Procédure de validation et présentation des ICE disponibles


Jean Michel GAILLARD, Centre national de recherche scientifique

L’approche de suivi des populations par Indicateurs de Changements Ecologiques (ICE) est fondée sur le concept de densité-dépendance, solidement établi dès les années 1930 et démontré empiriquement à d’innombrables reprises dans les études de biologie des populations. Ce concept permet de relier la variation observée au cours du temps dans un trait biologique mesuré dans la population à l’étude de façon simultanée ou après un certain délai, à la variation enregistrée au cours de la même période dans l’abondance de cette population. Le développement d’une population se fait par une succession d’états démographiques.

Ainsi, dans la phase initiale, la population croît en abondance au taux de croissance maximum fixé par les capacités biologiques de l’espèce (notion de r-max). C’est le régime démographique de colonisation. Puis, une limitation croissante des ressources cause une diminution de la croissance de la population, pour atteindre une croissance nulle en moyenne. C’est le régime de saturation. L’objectif des ICE est de caractériser le plus précisément possible le régime démographique de la population étudiée entre ces deux extrêmes. En théorie, n’importe quel trait se montrant sensible à une variation d’abondance de la population peut prétendre à être utilisé comme ICE. Pour une validation pratique, on doit disposer d’une population avec une variation d’abondance connue ou estimée de façon fiable (densité ou effectif annuel) dans laquelle le trait candidat a été mesuré. On mesure ici toute l’importance de maintenir des sites d’étude de référence sans lesquels cette approche ne peut plus progresser. Une fois que les conditions requises ont été satisfaites, on définit la relation liant la variation du trait à celle de l’abondance. Cependant, contrairement au calibrage des méthodes de dénombrement, on ne cherche pas à utiliser cette relation pour établir une prédiction de l’abondance pour une valeur de trait donnée, mais on définit un ensemble de périodes différentes dans la valeur du trait auxquelles on associe un statut démographique. Cette différence fondamentale entre approches sera illustrée en prenant l’exemple de l’Indice Kilométrique (IK). Idéalement, la validation de l’ICE candidat doit être répliquée dans des contextes environnementaux contrastés.

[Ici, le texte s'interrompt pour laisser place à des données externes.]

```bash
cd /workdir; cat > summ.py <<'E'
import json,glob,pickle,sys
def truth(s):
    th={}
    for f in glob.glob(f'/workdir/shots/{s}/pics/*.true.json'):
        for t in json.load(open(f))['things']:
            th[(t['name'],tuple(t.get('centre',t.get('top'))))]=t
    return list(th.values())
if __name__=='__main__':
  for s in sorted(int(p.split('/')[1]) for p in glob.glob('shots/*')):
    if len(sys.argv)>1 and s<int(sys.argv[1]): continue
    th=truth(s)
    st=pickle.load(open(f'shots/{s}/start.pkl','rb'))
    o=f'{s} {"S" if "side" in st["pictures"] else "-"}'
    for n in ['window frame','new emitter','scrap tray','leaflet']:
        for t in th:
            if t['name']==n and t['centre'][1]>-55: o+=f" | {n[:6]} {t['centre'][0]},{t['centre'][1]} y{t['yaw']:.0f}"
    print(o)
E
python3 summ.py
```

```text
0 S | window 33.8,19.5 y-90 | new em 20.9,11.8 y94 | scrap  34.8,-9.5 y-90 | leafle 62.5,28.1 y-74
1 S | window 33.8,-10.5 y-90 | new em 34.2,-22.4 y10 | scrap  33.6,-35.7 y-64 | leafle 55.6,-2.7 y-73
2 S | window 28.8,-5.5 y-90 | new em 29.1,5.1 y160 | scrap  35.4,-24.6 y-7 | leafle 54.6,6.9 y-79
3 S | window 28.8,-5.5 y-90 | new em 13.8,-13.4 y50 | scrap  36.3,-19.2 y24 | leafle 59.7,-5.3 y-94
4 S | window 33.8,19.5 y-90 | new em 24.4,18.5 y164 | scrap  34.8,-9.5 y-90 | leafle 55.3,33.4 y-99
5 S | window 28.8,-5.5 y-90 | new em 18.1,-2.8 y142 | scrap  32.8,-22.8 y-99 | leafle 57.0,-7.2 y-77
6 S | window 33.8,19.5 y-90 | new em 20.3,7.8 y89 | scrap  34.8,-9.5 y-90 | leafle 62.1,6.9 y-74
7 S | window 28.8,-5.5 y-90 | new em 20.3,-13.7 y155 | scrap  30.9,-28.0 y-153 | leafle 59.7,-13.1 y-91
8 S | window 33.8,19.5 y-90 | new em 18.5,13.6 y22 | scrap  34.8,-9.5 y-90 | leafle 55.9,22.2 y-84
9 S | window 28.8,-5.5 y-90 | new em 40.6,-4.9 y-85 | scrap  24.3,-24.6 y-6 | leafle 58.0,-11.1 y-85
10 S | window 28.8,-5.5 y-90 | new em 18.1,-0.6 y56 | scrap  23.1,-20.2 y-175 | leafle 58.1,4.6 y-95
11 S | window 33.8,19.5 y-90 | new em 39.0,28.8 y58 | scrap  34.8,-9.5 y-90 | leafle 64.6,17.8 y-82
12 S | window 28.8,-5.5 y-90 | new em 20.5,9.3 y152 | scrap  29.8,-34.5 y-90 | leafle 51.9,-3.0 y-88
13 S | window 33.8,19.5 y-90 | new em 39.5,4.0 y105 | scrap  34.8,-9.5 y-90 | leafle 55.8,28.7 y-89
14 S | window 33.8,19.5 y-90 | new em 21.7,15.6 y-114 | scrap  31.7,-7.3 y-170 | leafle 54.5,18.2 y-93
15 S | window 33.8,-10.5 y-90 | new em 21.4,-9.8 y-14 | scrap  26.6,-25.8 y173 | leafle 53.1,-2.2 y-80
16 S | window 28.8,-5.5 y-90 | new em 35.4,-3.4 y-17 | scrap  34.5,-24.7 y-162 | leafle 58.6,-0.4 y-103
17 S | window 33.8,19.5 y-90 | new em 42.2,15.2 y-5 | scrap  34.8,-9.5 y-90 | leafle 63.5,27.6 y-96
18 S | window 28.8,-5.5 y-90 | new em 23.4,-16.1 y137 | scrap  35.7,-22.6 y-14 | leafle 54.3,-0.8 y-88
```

Cela a été réalisé dans le cadre de l’IK et de la masse corporelle des jeunes mais le plus souvent, les ICE n’ont été validés que dans une seule population. Cette approche a été initialement développée sur le chevreuil, et on dispose donc d’une batterie d’ICE plus complète pour cette espèce. Cependant, le suivi des populations d’autres ongulés par ICE a été entrepris avec succès ces dernières années et un nombre croissant d’ICE ont été validés pour les cerfs, chamois, ou mouflons, et il n’y a aucun frein théorique ou pratique à généraliser l’approche aux autres vertébrés faisant l’objet de suivis de populations et pour lesquels des populations de référence existent. Une brève présentation des ICE validés et donc potentiellement utilisables sera donnée au cours de l’exposé. Deux constats principaux peuvent être établis sur la base de l’expérience acquise à ce jour: (1) il est indispensable de mettre en œuvre plusieurs ICE renseignant au minimum chacune des trois composantes de la relation population-environnement, à savoir la performance des individus de la population, l’abondance de la population, et l’impact de la population sur l’environnement, afin d’identifier le statut démographique de la population le long du continuum colonisation-saturation, et (2) la plupart des ICE disponibles aujourd’hui permettent de bien identifier les statuts proches de la colonisation et des premiers stades de densité-dépendance, mais nous manquons d’outils pour identifier le degré de saturation.